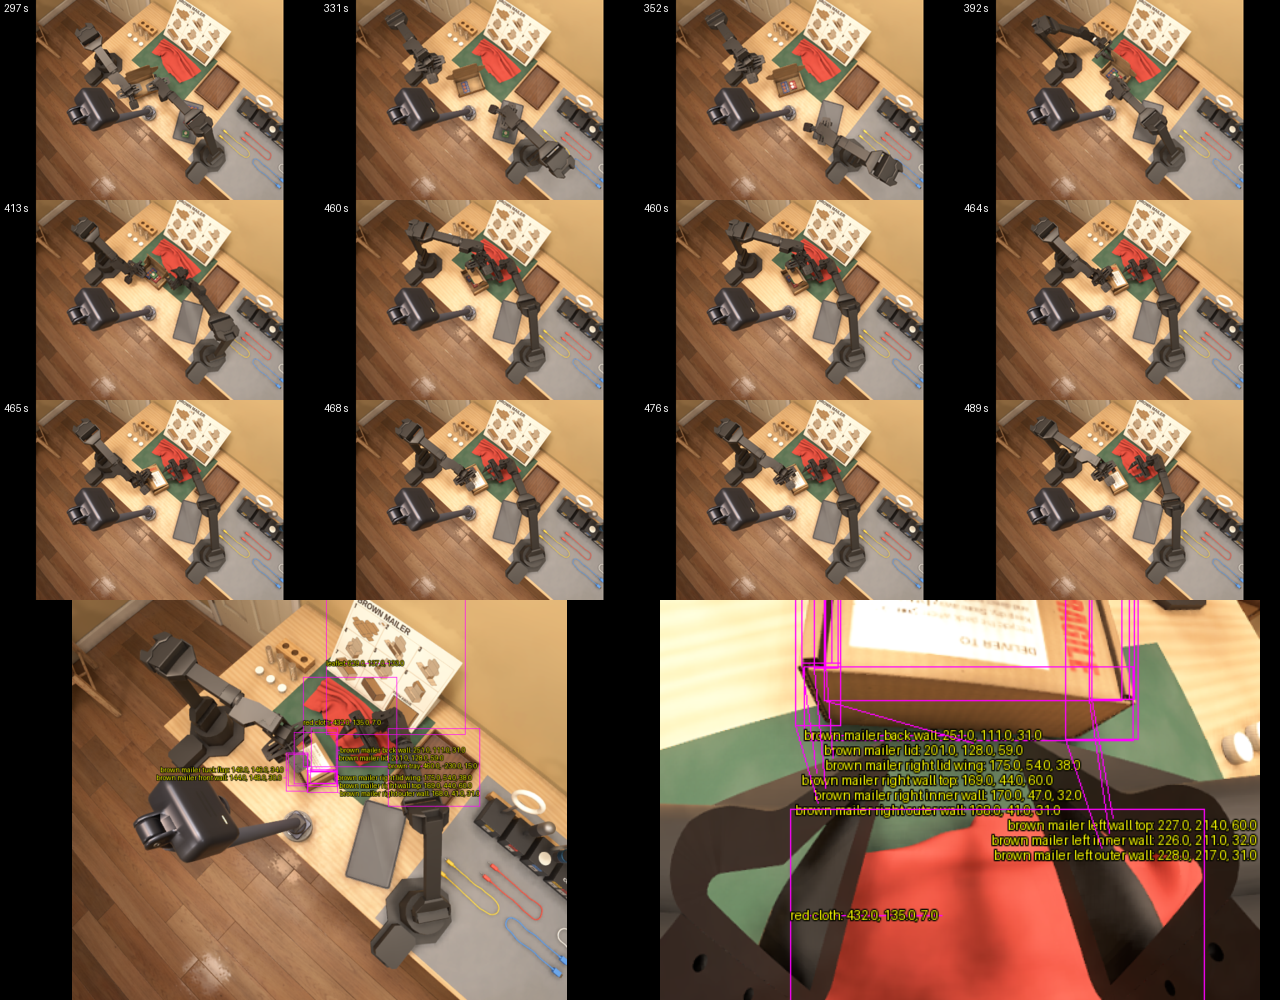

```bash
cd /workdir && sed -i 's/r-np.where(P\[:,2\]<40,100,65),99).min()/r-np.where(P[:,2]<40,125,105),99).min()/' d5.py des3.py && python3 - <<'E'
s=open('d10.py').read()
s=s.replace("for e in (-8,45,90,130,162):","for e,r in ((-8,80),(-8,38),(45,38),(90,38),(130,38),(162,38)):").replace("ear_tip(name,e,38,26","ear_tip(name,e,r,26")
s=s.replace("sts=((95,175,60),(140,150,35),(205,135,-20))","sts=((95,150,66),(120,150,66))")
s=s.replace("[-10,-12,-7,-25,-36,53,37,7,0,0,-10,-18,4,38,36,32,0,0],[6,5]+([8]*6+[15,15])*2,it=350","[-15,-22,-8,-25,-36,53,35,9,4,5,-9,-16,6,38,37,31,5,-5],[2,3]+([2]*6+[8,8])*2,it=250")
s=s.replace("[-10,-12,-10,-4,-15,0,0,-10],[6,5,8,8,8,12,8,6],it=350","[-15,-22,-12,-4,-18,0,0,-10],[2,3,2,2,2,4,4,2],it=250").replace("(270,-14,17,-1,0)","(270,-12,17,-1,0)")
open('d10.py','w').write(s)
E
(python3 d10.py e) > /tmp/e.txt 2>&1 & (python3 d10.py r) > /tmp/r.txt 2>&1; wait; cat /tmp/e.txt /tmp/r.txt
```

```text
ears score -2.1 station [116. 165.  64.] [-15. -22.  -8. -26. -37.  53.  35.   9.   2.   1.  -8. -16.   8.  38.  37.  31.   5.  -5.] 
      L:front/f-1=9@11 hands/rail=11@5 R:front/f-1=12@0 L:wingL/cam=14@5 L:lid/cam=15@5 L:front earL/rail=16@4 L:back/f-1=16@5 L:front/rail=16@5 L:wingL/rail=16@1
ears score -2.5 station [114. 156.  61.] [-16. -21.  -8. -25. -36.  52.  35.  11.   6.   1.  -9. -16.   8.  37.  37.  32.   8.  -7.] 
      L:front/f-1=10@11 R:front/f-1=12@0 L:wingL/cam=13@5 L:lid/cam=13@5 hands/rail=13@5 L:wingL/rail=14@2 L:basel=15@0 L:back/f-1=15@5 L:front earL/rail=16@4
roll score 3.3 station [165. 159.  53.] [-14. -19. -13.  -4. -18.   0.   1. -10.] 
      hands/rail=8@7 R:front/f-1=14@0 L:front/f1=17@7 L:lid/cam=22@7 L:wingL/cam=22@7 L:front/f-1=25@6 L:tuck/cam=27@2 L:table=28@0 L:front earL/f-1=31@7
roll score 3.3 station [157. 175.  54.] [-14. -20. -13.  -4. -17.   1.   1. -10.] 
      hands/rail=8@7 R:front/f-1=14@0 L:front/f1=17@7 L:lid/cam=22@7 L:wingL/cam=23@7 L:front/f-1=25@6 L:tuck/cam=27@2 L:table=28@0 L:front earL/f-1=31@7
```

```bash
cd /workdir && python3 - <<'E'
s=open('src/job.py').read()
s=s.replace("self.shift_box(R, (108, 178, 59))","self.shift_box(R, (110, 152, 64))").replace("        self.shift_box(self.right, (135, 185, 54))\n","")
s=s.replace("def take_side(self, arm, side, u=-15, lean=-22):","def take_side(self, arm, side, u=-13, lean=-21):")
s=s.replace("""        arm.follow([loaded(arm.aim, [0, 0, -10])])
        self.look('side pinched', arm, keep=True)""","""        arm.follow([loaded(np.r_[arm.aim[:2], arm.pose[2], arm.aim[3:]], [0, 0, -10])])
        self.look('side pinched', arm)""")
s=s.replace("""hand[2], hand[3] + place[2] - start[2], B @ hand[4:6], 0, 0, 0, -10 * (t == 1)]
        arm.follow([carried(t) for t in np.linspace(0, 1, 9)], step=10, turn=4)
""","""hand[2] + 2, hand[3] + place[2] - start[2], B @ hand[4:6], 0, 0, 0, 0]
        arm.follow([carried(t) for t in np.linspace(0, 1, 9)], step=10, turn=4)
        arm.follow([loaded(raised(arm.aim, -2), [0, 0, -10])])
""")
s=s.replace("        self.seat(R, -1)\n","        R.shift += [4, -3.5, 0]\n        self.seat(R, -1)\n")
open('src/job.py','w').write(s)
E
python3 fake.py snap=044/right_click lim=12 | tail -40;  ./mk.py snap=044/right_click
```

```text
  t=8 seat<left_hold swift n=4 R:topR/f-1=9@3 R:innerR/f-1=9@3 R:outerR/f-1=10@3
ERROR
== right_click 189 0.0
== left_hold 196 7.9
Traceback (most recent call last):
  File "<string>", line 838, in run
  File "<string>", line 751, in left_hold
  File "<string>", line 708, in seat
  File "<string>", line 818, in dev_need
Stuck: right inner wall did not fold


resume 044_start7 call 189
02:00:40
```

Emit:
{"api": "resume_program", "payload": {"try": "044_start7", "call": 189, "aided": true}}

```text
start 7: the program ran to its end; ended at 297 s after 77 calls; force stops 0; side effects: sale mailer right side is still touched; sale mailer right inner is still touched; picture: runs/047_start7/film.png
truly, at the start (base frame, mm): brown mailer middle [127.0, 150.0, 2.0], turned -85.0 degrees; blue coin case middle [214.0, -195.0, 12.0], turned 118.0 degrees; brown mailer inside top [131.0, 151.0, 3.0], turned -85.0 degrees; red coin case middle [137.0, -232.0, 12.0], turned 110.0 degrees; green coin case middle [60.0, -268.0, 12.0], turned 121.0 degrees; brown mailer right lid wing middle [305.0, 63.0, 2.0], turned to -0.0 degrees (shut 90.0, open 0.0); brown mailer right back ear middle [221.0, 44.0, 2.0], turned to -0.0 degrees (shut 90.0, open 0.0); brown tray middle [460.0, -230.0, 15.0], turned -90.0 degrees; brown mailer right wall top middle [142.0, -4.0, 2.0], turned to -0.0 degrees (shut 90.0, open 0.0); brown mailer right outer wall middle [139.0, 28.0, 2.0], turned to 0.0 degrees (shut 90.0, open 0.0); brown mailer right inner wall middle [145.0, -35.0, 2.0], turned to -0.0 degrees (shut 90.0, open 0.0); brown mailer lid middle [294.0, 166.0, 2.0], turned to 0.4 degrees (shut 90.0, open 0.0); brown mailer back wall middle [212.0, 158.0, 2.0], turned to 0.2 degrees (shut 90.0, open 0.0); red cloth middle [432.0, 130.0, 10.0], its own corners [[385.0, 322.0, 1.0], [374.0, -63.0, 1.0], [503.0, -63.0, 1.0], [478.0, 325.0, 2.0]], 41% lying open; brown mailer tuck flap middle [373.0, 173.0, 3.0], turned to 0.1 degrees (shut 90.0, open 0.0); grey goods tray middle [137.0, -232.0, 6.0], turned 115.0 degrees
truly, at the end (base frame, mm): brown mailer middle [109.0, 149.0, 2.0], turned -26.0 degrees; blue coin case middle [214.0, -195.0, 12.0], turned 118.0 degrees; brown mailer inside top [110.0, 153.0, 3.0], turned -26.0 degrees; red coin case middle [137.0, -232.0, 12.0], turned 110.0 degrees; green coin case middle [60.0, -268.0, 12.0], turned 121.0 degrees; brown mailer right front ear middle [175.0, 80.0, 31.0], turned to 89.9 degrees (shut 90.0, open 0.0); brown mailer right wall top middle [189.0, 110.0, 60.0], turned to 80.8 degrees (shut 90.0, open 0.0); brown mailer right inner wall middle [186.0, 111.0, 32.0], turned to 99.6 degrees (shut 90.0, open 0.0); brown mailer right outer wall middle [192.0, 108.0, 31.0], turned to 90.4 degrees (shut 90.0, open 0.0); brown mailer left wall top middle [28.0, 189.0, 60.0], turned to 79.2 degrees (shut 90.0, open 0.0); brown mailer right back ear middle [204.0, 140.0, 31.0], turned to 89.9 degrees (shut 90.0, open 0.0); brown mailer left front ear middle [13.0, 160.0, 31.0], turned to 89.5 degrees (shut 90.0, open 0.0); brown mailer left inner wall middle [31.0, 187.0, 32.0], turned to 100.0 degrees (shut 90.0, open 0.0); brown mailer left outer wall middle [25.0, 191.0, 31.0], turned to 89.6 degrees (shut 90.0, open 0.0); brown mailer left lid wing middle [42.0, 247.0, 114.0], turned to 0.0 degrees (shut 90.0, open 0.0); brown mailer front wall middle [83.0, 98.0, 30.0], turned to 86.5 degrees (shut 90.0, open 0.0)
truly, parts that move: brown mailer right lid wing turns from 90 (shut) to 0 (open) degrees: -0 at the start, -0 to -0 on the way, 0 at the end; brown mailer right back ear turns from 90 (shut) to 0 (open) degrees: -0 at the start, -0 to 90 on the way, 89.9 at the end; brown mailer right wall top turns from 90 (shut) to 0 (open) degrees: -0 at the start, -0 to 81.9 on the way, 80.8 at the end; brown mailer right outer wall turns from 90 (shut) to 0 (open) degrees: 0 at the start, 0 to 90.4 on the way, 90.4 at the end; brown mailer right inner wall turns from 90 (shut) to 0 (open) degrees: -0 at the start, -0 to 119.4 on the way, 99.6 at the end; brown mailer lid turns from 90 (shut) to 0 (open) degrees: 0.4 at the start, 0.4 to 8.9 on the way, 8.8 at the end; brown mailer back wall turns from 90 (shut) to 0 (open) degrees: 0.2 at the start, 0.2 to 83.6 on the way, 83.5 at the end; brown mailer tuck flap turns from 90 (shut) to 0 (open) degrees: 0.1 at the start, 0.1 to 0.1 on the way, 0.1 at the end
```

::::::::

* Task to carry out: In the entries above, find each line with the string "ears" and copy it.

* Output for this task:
ears score -2.1 station [116. 165.  64.] [-15. -22.  -8. -26. -37.  53.  35.   9.   2.   1.  -8. -16.   8.  38.  37.  31.   5.  -5.] 
ears score -2.5 station [114. 156.  61.] [-16. -21.  -8. -25. -36.  52.  35.  11.   6.   1.  -9. -16.   8.  37.  37.  32.   8.  -7.] 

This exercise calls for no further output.